Presently came the voice that Ford calls Fletcher. “Fletcher” speaks quietly and without a trace of emotion. He said there was a spirit present who had been killed in a strange accident. He had been crossing a street when a team of runaway horses came galloping, and the center pole had struck him in the chest. And then there was a spirit victim of another strange accident. This man had been in a warship when one of the guns had somehow backfired and killed him. And then there was a newspaperman and quite a long conversation about various matters that I have forgotten. I told the full details in an article for the Psychic Observer but do not have a copy at hand.
At that point in the séance there came a tap on the door, and Mrs. Gartz came in with one of her nephews. She had known nothing about the séance; being highly antagonistic, she had not been invited. Fletcher said, “There is a strong Catholic influence here, but there will be a divorce.”
That ended the affair, possibly because of Mrs. Gartz’s hostile attitude. The lights were turned up, and the various guests spoke in turn. Bob Irwin, Craig’s brother-in-law, said that his young brother had been killed by exactly such a runaway team; Rob Wagner said that his brother had been killed in the Navy in a gun accident. Theodore Dreiser had been a journalist, but he denied that he had ever known such a man or heard of any such events as had come out in the séance. Mrs. Gartz’s nephew said that he was a Catholic, but there would surely not be any divorce.
So ended the evening; but the day after the next there came to Craig a letter from Helen Dreiser saying that she was embarrassed to tell us that Theodore had been drinking and had slept through the séance and not heard a word. When she had repeated to him the various statements, he admitted that he knew such a man and that the events mentioned had occurred.
The predicted divorce did not occur until a month or two later, when the wife of the Gartz nephew divorced him.
And now all the skeptics can put their wits to work and find out how Arthur Ford got all those facts about people he had never met, and about whom we had made such efforts at secrecy. I don’t like to be fooled any more than the next man, but I agree with Professor McDougall and Professor Rhine that it is the duty of science to investigate such events and find out what are the forces by which they are brought about.

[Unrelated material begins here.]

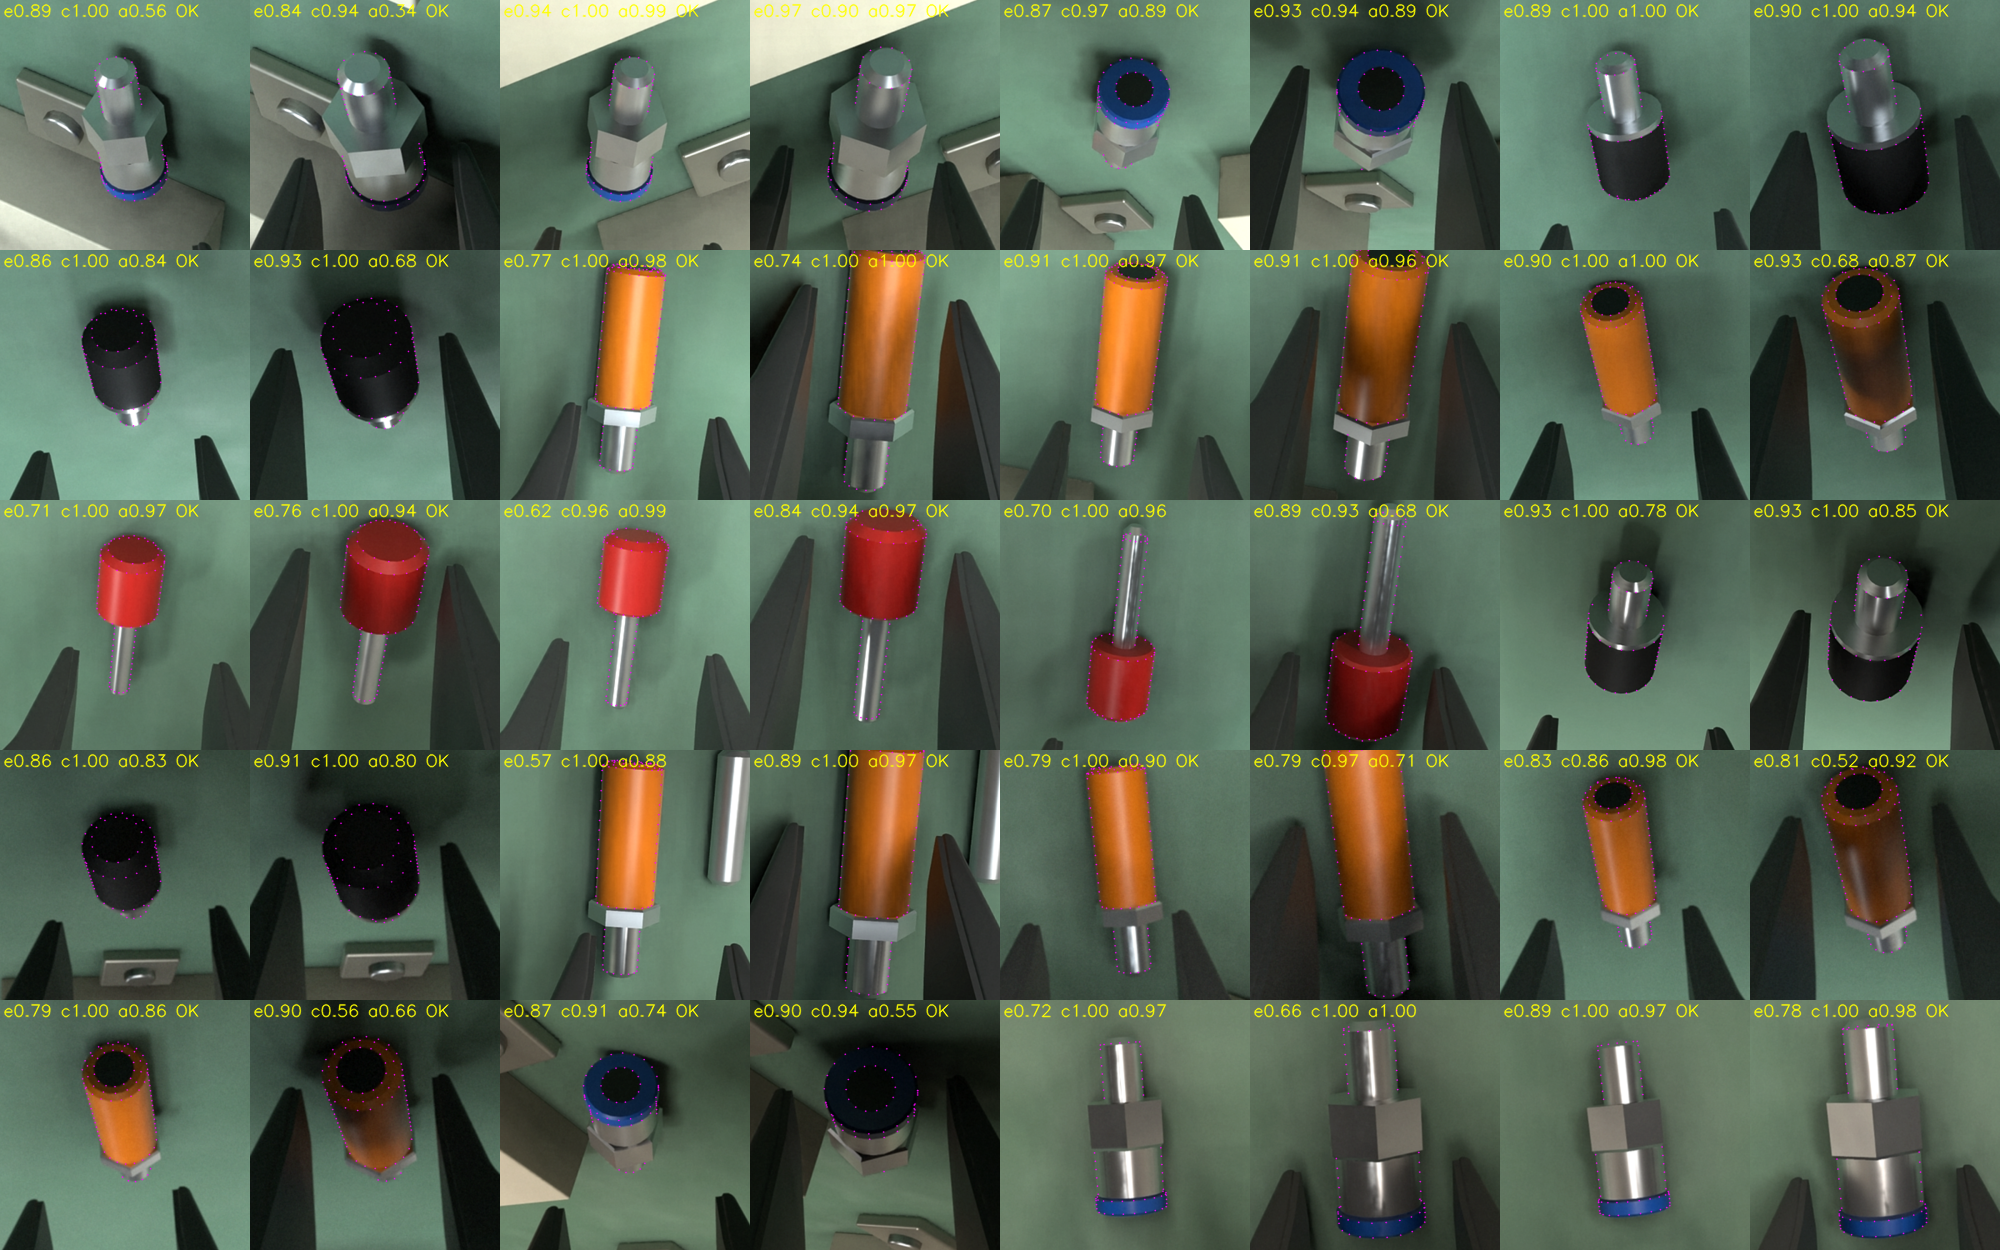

Just by way of fun, I will add that Professor McDougall established his department of parapsychology, and Professor Rhine has carried it on; one of the things they have proved is that when Negroes shooting craps snap their fingers and cry “Come seven! Come eleven!” they really are influencing the dice. Rhine’s investigators have caused millions of dice to be thrown mechanically, and observers have willed certain numbers to come, and the numbers have come. The chances for the successes having happened accidentally are up in the billions. Most embarrassing—but it happens!